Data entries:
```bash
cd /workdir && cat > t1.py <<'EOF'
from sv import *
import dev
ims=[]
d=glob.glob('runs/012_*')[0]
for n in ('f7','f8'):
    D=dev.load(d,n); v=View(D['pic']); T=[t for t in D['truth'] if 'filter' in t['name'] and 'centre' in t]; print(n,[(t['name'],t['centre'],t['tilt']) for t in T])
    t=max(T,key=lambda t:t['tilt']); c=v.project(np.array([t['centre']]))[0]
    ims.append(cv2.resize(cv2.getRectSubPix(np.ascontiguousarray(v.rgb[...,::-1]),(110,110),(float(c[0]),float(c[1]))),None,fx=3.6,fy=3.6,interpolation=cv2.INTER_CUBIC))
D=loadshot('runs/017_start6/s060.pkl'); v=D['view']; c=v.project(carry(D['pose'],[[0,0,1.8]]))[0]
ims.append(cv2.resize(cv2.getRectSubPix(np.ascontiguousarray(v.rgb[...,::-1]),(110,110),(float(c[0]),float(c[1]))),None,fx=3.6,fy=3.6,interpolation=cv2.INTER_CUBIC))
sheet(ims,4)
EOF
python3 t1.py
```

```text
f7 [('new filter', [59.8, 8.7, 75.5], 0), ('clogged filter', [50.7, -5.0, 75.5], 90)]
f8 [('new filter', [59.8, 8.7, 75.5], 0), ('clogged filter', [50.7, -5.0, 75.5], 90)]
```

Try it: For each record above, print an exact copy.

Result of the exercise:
```bash
cd /workdir && cat > t1.py <<'EOF'
from sv import *
import dev
ims=[]
d=glob.glob('runs/012_*')[0]
for n in ('f7','f8'):
    D=dev.load(d,n); v=View(D['pic']); T=[t for t in D['truth'] if 'filter' in t['name'] and 'centre' in t]; print(n,[(t['name'],t['centre'],t['tilt']) for t in T])
    t=max(T,key=lambda t:t['tilt']); c=v.project(np.array([t['centre']]))[0]
    ims.append(cv2.resize(cv2.getRectSubPix(np.ascontiguousarray(v.rgb[...,::-1]),(110,110),(float(c[0]),float(c[1]))),None,fx=3.6,fy=3.6,interpolation=cv2.INTER_CUBIC))
D=loadshot('runs/017_start6/s060.pkl'); v=D['view']; c=v.project(carry(D['pose'],[[0,0,1.8]]))[0]
ims.append(cv2.resize(cv2.getRectSubPix(np.ascontiguousarray(v.rgb[...,::-1]),(110,110),(float(c[0]),float(c[1]))),None,fx=3.6,fy=3.6,interpolation=cv2.INTER_CUBIC))
sheet(ims,4)
EOF
python3 t1.py
```

```text
f7 [('new filter', [59.8, 8.7, 75.5], 0), ('clogged filter', [50.7, -5.0, 75.5], 90)]
f8 [('new filter', [59.8, 8.7, 75.5], 0), ('clogged filter', [50.7, -5.0, 75.5], 90)]
```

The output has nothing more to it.